Unconstrained by zoning codes, the effective regulations in the “market city,” and its moderate levels of taxation focused on growth, provide the “freedom to start things,” Emerson said. Religious innovation has flourished in Houston in both immigrant congregations and megachurches like Lakewood. “The largeness of these places, the impressiveness of the buildings and programs, shows just how much moral entrepreneurship thrives here,” Emerson said, even as overall attendance patterns have softened.
Sana Patel, Assistant Director of Religious Diversity and Pluralism at Rice, underscored the role economic opportunity has played in drawing immigrant communities to the area, immigrants who then establish lasting religious institutions. “Texas provides many economic opportunities for professionals in various fields,” she said, “but specifically for those in the oil and gas and healthcare industries.”

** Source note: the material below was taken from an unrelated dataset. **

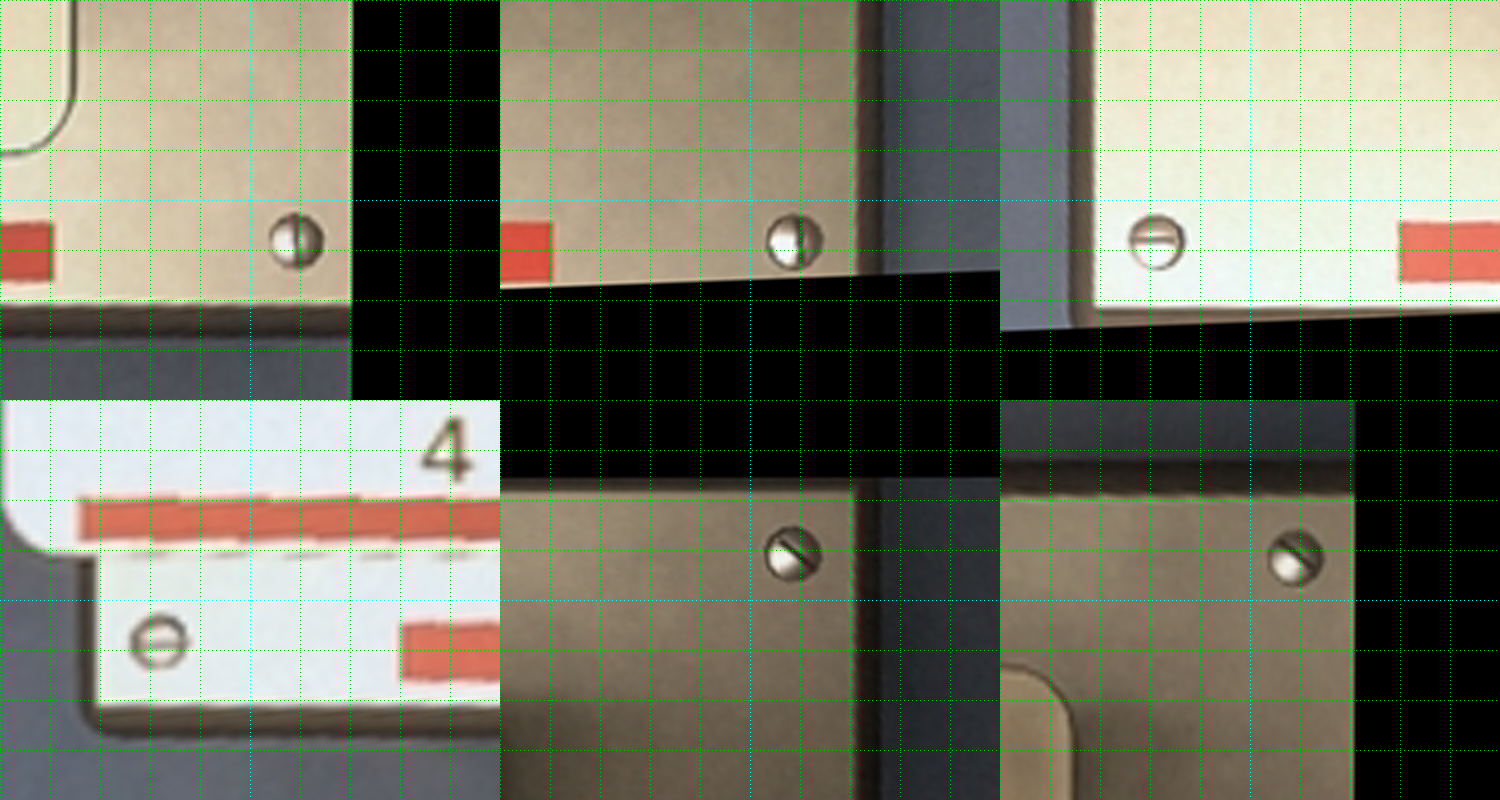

To her point, the Texas Medical Center in Houston is one of the largest medical complexes in the world. Described as a “medical mini-city,” the center employs over 120,000 people and has a gross domestic product of $25 billion, making it a small-to-mid-sized economy unto itself. Houston is likewise regarded as the energy capital of the world. Home to more than 4,700 energy-related firms (including 550 renewable energy companies), it is the headquarters for BP America, Shell USA, Chevron, ConocoPhillips, and Occidental Petroleum. Together, Houston-area companies control 15.3% of total US oil-refining capacity and more than 50% of its natural gas pipeline capacity.
Patel said most of the city’s South Asian migrants came to Houston in the 1980s and 1990s in search of employment in such fields, and over time, their presence contributed to the development of multigenerational communities that have shaped Houston’s religious and cultural landscape.
For example, the Islamic Society of Greater Houston (ISGH), established in 1969, is one of North America’s largest Islamic organizations, serving approximately 200,000–250,000 Muslims across the metro area. It operates 22 locations, manages a dedicated Muslim cemetery, and provides a range of social services, including employment help, health centers, financial aid to over 800 families monthly, and five full-time, accredited Islamic schools serving over 1,000 students from pre-K through high school.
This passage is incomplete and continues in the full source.